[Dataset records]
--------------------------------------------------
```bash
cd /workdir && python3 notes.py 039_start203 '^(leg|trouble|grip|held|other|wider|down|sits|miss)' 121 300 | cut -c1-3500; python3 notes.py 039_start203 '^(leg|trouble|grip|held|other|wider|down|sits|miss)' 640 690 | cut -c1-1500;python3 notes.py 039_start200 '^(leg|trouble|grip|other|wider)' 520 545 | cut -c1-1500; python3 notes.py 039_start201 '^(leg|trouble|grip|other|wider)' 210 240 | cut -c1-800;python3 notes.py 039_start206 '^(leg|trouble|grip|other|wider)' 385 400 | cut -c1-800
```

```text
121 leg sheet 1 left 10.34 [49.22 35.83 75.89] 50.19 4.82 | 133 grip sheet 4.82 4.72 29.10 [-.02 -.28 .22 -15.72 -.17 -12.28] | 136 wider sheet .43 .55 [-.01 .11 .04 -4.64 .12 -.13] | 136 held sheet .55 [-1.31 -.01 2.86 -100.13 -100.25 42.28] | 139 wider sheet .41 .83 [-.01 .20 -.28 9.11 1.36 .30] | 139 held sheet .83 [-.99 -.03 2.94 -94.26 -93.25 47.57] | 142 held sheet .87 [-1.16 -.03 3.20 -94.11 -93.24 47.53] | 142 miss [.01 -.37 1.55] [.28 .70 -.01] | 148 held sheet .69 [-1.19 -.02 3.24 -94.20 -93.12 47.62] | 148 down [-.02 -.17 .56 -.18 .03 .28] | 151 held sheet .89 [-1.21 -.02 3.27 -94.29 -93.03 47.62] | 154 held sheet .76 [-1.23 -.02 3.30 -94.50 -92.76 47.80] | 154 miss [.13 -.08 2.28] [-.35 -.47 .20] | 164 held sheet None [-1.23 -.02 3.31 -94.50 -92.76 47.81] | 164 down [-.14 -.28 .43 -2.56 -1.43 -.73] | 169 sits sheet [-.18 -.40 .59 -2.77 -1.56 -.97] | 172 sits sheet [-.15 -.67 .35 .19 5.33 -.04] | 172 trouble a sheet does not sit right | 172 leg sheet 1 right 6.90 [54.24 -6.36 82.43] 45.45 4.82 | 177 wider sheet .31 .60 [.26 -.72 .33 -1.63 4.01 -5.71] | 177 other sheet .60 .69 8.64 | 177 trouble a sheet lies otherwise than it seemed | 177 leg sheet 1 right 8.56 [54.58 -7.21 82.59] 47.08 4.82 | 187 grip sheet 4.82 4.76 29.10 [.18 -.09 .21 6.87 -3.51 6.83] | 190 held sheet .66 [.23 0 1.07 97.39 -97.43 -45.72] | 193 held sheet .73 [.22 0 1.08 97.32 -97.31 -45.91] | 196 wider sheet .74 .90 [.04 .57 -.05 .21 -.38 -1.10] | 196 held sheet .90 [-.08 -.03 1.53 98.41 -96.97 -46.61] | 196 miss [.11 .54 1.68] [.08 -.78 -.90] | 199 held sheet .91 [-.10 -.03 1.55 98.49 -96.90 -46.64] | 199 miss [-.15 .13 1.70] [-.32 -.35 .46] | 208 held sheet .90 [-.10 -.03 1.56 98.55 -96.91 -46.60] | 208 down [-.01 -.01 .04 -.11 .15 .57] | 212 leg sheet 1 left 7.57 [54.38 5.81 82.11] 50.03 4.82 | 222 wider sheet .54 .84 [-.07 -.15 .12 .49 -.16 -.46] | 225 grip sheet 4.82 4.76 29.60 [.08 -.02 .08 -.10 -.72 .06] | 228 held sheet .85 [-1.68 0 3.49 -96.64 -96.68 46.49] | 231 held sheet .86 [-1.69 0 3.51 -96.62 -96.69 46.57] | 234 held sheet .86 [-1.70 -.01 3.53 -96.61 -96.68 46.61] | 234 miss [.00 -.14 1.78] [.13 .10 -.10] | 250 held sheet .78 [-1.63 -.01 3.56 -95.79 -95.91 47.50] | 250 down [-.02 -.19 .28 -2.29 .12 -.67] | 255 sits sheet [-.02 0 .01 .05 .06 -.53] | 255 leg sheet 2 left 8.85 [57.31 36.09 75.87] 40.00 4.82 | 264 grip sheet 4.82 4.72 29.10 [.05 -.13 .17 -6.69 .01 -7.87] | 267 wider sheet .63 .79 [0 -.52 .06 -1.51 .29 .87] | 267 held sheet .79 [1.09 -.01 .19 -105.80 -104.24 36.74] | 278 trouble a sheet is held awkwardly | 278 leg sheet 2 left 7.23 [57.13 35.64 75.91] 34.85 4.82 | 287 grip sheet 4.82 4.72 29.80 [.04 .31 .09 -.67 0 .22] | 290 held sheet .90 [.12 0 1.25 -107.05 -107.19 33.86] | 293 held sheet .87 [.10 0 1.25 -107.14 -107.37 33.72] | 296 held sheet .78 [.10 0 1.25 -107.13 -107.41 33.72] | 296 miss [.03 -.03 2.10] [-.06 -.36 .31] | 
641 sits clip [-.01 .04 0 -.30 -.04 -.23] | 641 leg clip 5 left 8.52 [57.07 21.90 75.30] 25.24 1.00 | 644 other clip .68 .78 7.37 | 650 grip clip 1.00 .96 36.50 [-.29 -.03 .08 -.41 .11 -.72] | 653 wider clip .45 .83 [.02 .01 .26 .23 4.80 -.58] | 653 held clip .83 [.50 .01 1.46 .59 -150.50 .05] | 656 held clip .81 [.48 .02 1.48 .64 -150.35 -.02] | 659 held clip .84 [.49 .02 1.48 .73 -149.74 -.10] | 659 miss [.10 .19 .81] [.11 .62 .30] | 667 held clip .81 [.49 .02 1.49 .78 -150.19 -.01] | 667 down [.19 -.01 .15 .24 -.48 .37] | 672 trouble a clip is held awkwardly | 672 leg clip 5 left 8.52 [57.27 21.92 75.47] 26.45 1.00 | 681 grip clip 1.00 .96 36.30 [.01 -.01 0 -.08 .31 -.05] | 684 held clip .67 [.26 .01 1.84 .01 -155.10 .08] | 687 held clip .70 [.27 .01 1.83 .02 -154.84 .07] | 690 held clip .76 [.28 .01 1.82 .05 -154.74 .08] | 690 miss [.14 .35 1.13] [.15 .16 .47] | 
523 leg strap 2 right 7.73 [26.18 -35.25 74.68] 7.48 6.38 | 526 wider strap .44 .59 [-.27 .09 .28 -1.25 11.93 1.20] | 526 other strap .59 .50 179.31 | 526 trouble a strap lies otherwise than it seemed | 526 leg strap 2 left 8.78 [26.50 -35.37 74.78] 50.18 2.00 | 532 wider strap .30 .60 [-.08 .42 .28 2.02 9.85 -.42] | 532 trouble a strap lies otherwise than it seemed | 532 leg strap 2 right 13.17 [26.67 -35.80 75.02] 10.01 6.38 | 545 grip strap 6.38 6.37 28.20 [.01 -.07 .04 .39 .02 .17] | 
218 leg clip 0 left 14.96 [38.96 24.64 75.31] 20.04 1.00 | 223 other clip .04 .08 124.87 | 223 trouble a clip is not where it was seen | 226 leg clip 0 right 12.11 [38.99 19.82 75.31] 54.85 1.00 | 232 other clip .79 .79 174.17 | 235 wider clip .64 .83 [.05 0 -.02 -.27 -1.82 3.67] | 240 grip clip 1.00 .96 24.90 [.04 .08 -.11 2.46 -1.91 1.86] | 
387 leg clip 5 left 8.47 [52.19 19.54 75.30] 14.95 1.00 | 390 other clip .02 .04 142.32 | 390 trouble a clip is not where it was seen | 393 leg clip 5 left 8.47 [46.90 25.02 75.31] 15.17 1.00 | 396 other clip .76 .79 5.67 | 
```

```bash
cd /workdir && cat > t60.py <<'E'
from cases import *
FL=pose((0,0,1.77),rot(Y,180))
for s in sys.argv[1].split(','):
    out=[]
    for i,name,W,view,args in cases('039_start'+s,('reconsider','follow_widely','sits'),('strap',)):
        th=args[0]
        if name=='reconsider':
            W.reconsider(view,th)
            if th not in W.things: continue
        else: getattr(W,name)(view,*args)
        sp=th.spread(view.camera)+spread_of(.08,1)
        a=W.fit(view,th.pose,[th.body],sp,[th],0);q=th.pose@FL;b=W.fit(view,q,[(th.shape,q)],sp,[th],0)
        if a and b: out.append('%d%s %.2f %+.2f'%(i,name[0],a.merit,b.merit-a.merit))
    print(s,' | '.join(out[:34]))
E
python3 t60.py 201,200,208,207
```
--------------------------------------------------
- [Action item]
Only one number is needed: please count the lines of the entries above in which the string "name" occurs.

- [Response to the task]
4